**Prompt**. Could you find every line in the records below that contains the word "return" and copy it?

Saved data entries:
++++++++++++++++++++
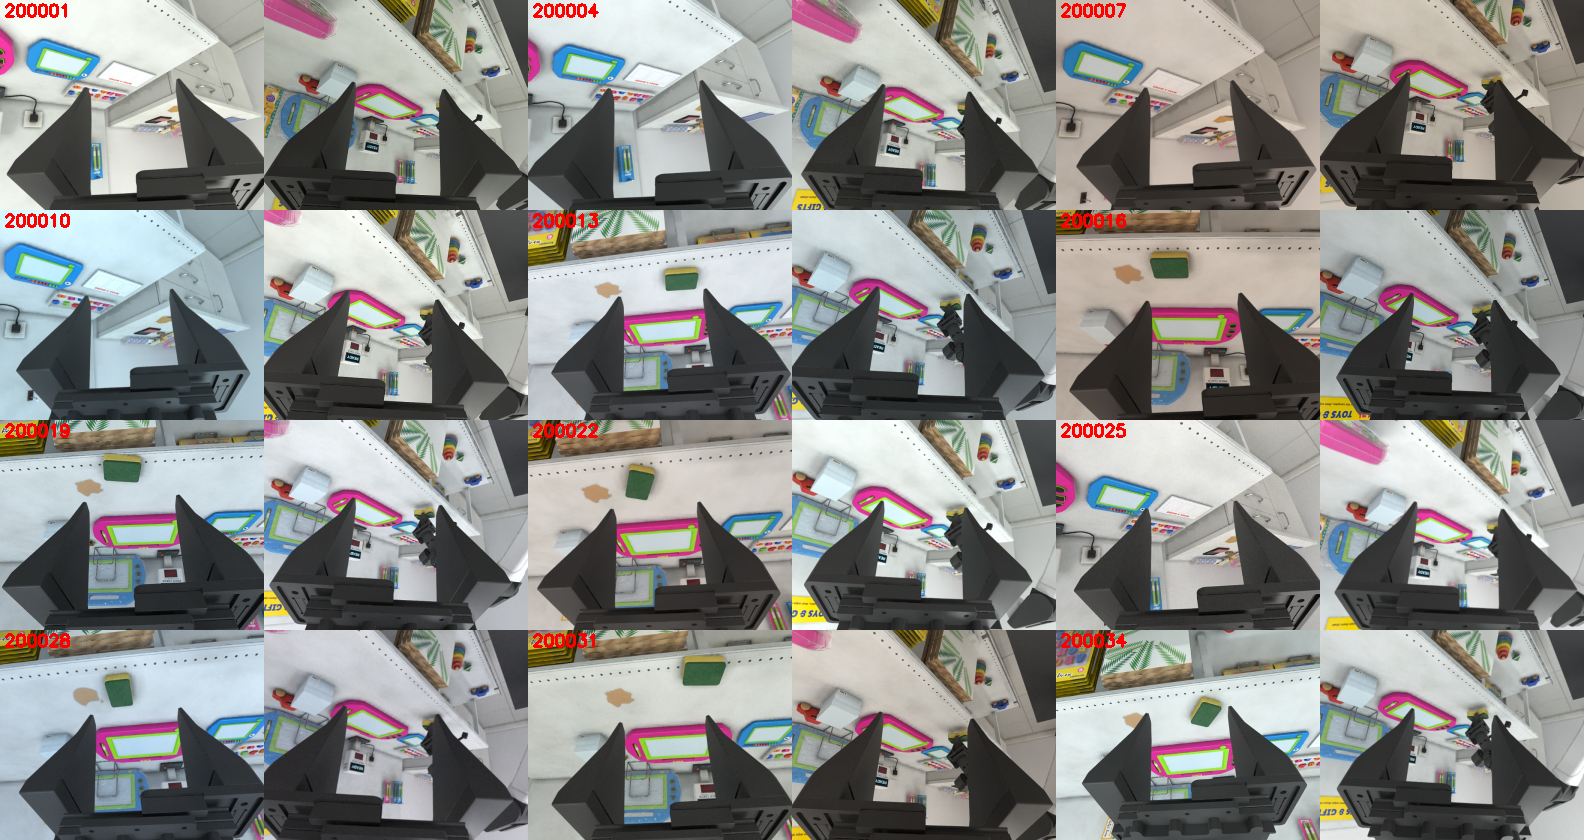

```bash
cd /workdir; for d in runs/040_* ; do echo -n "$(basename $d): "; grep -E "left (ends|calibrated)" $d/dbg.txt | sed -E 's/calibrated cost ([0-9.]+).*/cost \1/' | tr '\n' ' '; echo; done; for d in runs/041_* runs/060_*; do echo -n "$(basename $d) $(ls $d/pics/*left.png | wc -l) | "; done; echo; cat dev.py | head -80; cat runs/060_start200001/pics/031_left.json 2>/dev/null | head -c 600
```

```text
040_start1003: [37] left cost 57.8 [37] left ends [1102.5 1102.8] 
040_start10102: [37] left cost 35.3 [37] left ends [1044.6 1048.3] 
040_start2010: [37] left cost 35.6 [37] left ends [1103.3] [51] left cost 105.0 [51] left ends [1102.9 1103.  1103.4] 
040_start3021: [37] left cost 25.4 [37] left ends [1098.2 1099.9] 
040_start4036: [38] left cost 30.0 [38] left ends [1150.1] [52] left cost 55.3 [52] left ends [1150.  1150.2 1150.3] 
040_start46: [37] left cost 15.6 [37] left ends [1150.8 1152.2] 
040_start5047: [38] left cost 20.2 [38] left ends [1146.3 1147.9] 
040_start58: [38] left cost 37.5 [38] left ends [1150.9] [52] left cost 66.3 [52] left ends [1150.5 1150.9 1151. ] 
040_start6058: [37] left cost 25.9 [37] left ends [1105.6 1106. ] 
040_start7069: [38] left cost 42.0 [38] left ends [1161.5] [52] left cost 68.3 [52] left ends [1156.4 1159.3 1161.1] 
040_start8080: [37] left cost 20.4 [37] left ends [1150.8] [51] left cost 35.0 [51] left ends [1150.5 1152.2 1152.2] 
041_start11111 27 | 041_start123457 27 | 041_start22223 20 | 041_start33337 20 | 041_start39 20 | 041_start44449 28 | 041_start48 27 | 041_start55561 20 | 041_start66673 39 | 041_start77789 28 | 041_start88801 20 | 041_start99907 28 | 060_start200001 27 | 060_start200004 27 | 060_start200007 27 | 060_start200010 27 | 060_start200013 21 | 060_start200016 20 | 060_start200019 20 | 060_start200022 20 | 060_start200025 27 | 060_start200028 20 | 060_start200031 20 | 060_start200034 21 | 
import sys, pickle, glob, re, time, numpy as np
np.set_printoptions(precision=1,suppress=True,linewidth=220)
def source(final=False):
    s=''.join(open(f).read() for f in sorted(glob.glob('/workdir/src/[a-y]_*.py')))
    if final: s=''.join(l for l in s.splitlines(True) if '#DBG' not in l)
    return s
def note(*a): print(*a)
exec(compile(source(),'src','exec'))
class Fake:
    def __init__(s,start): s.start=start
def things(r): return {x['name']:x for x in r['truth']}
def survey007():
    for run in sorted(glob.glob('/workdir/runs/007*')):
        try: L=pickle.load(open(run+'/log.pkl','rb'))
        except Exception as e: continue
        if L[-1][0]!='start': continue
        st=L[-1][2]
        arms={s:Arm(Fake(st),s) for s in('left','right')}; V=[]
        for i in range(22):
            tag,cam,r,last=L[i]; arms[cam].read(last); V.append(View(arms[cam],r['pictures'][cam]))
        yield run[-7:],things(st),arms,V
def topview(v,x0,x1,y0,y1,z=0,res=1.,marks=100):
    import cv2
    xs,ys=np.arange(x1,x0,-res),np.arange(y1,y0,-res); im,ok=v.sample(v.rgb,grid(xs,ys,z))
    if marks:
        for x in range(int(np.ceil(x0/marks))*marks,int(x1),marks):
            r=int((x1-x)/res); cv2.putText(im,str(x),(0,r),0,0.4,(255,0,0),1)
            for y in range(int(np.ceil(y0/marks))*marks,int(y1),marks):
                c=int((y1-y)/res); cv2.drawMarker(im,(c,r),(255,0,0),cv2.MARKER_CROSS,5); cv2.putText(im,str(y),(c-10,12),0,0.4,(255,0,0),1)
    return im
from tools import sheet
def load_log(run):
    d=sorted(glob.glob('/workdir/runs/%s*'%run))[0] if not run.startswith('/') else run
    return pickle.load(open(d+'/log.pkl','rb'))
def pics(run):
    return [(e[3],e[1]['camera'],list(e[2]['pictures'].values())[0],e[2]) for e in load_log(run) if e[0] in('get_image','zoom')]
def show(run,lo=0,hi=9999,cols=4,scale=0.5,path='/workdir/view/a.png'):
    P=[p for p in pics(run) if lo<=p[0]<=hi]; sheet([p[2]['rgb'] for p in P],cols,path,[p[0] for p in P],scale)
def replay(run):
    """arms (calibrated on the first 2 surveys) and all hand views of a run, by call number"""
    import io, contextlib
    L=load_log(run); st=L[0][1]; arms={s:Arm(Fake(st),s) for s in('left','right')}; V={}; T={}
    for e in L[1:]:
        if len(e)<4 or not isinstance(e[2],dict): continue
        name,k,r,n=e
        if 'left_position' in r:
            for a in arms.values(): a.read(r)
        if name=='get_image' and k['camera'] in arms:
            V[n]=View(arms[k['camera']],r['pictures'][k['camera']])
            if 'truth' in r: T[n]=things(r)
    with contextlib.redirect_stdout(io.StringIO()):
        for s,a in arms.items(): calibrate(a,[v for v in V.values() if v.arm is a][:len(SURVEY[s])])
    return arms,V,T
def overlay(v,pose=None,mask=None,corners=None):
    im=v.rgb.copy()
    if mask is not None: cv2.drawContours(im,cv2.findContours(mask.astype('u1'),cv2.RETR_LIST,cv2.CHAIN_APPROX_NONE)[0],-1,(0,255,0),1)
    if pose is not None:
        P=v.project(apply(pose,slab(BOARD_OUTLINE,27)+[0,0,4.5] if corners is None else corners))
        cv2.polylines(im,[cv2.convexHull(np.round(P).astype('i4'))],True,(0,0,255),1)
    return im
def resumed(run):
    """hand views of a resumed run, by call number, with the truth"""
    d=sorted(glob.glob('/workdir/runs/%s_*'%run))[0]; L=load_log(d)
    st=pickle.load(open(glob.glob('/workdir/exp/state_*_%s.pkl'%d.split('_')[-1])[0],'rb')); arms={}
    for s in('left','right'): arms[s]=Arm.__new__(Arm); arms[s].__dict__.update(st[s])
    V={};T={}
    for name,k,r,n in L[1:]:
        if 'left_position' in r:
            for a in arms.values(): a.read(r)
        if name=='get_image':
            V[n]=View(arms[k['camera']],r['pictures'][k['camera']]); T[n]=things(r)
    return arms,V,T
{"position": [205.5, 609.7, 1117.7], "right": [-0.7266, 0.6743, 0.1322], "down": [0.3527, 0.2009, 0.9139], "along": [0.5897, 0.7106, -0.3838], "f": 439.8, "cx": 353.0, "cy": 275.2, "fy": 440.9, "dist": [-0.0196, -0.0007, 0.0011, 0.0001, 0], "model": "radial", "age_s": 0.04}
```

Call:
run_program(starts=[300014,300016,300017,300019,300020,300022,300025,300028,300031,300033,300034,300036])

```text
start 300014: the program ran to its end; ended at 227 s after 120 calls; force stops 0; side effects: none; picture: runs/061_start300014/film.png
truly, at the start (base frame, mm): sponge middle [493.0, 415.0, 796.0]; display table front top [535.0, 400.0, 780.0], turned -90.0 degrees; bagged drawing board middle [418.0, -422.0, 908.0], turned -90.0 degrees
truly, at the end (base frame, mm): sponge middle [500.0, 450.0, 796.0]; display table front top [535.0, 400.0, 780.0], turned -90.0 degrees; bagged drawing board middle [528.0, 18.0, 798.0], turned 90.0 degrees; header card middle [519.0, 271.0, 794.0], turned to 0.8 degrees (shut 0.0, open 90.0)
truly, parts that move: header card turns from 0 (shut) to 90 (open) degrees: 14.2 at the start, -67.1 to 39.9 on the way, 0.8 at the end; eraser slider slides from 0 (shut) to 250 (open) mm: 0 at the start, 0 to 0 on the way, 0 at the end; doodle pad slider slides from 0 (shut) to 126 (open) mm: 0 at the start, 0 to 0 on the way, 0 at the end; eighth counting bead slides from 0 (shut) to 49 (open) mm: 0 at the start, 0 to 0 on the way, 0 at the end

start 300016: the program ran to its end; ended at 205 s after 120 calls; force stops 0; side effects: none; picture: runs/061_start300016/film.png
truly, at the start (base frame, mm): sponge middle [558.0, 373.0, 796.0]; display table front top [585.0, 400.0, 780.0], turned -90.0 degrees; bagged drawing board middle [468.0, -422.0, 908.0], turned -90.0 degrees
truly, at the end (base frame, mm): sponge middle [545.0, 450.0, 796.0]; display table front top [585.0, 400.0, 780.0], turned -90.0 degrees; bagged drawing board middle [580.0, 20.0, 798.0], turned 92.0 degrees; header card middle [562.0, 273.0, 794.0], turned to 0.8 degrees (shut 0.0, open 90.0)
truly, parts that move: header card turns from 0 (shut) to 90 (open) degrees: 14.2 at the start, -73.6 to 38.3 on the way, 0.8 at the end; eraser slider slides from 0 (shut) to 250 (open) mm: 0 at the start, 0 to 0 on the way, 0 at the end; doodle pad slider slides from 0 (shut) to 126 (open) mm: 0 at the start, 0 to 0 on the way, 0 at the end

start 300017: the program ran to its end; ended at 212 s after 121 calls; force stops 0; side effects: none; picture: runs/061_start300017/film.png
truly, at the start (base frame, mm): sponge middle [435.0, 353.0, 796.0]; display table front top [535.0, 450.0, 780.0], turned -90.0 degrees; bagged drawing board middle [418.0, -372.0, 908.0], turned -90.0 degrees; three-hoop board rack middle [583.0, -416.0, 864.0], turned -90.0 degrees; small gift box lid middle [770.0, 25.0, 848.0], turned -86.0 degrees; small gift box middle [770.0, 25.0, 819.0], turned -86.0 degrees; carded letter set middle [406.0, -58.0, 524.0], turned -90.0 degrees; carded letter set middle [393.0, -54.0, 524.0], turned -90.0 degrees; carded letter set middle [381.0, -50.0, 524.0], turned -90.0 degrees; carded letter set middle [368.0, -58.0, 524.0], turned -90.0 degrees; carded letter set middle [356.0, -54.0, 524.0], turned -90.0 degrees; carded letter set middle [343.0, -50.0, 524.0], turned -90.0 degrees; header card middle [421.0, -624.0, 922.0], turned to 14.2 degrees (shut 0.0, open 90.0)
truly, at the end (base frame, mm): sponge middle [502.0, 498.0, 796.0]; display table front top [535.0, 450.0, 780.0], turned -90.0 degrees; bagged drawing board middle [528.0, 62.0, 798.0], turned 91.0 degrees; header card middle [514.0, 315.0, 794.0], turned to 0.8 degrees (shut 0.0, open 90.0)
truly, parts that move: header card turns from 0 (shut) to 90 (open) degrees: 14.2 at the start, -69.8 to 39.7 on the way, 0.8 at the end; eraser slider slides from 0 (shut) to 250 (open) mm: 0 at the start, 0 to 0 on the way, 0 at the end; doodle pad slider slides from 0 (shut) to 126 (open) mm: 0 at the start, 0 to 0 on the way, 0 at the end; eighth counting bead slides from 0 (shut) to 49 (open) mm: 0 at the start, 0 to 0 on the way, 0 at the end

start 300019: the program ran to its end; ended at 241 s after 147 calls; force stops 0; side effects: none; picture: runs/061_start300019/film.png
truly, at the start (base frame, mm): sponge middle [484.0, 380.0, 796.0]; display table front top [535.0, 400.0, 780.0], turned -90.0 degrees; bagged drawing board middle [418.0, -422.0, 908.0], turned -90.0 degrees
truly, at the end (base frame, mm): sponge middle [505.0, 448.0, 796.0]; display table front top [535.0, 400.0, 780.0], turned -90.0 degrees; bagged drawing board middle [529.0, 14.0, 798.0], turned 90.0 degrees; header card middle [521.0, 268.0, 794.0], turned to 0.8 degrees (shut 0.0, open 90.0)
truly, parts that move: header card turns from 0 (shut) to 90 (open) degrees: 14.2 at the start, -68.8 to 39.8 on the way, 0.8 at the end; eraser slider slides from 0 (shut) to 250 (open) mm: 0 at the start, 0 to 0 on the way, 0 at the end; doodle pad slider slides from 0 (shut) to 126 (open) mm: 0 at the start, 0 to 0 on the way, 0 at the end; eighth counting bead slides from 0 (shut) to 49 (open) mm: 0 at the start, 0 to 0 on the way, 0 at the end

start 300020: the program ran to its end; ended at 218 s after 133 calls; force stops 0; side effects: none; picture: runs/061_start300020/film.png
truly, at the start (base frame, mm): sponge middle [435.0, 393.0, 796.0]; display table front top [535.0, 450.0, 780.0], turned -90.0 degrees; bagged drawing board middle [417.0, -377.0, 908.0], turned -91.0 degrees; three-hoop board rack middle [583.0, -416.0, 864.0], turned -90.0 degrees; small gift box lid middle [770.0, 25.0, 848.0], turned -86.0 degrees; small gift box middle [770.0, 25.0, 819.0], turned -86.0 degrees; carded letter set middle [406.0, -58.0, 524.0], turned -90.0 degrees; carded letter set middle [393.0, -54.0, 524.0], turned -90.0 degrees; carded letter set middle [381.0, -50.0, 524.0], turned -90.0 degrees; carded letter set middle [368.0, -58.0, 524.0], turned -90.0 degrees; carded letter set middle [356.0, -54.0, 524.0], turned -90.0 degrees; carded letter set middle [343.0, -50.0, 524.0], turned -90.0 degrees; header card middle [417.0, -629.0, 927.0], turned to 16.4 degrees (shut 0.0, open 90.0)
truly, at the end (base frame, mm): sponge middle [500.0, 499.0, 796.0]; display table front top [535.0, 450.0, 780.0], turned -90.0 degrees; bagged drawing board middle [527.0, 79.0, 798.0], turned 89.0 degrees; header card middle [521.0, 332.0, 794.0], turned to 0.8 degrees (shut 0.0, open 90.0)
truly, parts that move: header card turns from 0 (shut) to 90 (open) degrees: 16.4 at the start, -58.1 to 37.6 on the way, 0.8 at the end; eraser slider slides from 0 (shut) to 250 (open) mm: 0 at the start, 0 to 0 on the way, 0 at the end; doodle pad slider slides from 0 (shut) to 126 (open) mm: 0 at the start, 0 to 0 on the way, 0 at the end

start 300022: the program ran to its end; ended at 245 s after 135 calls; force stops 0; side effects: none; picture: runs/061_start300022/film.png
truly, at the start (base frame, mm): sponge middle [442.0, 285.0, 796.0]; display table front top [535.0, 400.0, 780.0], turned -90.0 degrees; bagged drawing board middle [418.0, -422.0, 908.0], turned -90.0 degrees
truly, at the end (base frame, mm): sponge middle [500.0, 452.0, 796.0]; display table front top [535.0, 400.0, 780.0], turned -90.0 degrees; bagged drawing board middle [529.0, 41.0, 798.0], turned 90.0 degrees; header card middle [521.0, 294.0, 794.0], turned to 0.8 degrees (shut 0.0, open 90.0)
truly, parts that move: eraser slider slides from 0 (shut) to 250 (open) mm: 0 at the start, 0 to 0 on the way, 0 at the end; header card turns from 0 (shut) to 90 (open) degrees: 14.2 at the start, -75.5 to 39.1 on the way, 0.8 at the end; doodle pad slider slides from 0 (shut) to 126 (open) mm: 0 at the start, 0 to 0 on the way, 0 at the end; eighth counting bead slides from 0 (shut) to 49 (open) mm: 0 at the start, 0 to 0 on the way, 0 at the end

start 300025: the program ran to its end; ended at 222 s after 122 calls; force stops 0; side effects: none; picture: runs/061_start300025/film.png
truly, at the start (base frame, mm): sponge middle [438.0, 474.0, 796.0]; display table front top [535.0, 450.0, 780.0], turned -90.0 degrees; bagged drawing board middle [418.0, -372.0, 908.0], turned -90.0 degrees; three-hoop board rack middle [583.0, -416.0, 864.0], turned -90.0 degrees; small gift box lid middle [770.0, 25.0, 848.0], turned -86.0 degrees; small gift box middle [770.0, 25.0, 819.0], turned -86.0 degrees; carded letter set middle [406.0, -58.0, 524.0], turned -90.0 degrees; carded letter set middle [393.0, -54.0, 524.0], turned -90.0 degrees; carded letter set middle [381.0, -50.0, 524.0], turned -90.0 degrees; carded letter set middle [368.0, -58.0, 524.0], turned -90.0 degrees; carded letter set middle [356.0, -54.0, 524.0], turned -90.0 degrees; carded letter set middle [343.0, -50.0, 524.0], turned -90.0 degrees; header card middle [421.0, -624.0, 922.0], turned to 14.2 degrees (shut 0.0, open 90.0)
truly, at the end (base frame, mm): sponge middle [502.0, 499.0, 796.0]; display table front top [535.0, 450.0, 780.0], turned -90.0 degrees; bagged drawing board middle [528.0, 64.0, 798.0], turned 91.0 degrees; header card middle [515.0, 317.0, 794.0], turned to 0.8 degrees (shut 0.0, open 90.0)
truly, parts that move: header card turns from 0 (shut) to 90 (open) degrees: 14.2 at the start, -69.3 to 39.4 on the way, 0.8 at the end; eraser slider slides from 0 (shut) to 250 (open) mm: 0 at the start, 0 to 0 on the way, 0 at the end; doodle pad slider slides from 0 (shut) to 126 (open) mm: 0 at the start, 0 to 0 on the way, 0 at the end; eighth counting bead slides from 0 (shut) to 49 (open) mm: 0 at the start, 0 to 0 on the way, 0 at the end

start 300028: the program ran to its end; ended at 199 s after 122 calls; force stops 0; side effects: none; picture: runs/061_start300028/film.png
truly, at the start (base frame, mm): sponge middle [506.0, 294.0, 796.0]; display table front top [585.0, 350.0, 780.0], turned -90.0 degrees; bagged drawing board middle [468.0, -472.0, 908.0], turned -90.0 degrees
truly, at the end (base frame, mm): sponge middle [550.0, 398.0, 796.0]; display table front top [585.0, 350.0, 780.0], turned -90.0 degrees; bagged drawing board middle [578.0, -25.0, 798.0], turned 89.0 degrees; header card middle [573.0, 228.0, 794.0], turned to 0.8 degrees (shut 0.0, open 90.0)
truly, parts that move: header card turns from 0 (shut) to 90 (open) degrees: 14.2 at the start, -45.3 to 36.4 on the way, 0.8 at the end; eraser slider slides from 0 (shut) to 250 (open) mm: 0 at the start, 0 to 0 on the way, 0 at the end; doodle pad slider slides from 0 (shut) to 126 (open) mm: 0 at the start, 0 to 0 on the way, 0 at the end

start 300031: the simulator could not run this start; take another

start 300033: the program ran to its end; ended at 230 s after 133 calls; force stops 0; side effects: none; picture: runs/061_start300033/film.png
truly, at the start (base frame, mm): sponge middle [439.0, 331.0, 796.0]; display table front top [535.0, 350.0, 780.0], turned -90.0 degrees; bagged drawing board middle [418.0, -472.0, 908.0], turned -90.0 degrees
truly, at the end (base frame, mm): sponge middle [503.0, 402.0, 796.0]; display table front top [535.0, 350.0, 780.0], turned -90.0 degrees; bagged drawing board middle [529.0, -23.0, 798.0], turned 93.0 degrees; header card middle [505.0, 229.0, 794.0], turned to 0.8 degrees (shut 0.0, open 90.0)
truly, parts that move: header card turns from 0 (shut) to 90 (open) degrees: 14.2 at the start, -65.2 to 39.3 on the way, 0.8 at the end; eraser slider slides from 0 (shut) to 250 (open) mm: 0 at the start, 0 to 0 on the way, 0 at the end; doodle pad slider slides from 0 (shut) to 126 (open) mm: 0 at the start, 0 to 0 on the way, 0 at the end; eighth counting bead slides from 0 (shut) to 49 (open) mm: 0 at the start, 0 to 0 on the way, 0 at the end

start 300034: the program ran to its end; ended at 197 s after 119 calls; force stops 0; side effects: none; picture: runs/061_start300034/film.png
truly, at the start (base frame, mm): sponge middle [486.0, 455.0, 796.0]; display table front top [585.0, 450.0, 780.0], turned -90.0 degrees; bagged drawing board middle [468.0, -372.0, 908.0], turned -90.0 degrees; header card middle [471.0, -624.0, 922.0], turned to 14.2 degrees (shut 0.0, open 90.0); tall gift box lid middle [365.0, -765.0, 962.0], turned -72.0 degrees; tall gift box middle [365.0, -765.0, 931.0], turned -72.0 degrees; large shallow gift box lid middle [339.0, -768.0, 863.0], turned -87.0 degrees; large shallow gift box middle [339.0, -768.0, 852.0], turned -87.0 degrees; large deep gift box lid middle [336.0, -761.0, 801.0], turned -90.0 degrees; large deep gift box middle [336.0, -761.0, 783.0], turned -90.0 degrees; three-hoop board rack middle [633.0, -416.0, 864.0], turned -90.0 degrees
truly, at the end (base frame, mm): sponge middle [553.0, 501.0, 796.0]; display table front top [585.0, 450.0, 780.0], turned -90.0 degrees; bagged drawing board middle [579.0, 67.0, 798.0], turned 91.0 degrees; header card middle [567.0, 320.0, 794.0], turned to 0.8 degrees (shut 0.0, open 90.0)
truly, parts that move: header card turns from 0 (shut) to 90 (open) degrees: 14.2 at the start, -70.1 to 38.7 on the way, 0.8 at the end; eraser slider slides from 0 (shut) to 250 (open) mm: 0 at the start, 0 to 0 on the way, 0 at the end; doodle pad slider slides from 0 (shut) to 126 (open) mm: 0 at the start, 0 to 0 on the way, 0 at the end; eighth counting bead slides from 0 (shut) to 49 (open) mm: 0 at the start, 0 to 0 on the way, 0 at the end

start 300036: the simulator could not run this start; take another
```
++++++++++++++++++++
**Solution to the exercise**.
    return s
def things(r): return {x['name']:x for x in r['truth']}
    return im
    return pickle.load(open(d+'/log.pkl','rb'))
    return [(e[3],e[1]['camera'],list(e[2]['pictures'].values())[0],e[2]) for e in load_log(run) if e[0] in('get_image','zoom')]
    return arms,V,T
    return im
    return arms,V,T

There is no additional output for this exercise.